The judge wrote that the question before the high court in Dobbs “was not whether any provision of the Constitution provided a right to abortion.”

“Rather, the question before the Court in Dobbs was whether the Fourteenth Amendment to the Constitution provided such a right,” Kollar-Kotelly wrote.

“That is why neither the majority nor the dissent in Dobbs analyzed anything but the Fourteenth Amendment,” she wrote. “In fact, on the Court’s initial review, not a single [friend-of-the-court] brief mentioned anything but the Fourteenth Amendment and the unratified Equal Rights Amendment.”
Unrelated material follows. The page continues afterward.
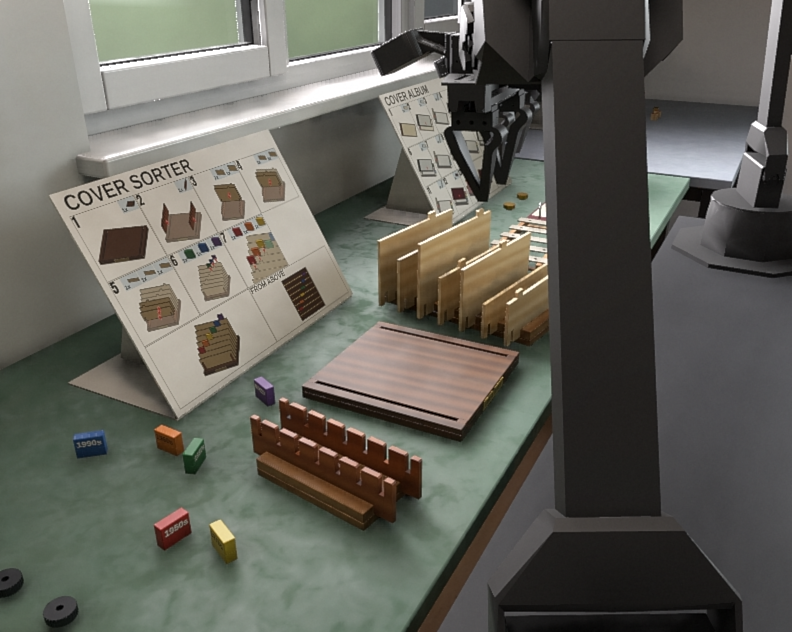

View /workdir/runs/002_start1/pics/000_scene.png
The 14th Amendment’s due process clause was cited by the Supreme Court in Roe v. Wade, which established that there was a right to privacy contained in that clause and elsewhere in the Constitution which gave people the right to obtain an abortion until a fetus became viable.

In its ruling tossing out Roe, the Supreme Court wrote in its majority opinion that the 14th Amendment “clearly does not protect the right to an abortion.”

Kollar-Kotelly wrote that “it is entirely possible that the Court might have held in Dobbs that some other provision of the Constitution provided a right to access reproductive services had that issue been raised.”

“However, it was not raised,” she noted.

And she wrote that since last year, the court’s holding that the Constitution does not confer a right to abortion “is often read as saying “the Supreme Court held that no provision of the Constitution extends any right to reproductive health services.”

Kollar-Ketelly wrote that for her part, she “is uncertain that this is the case.”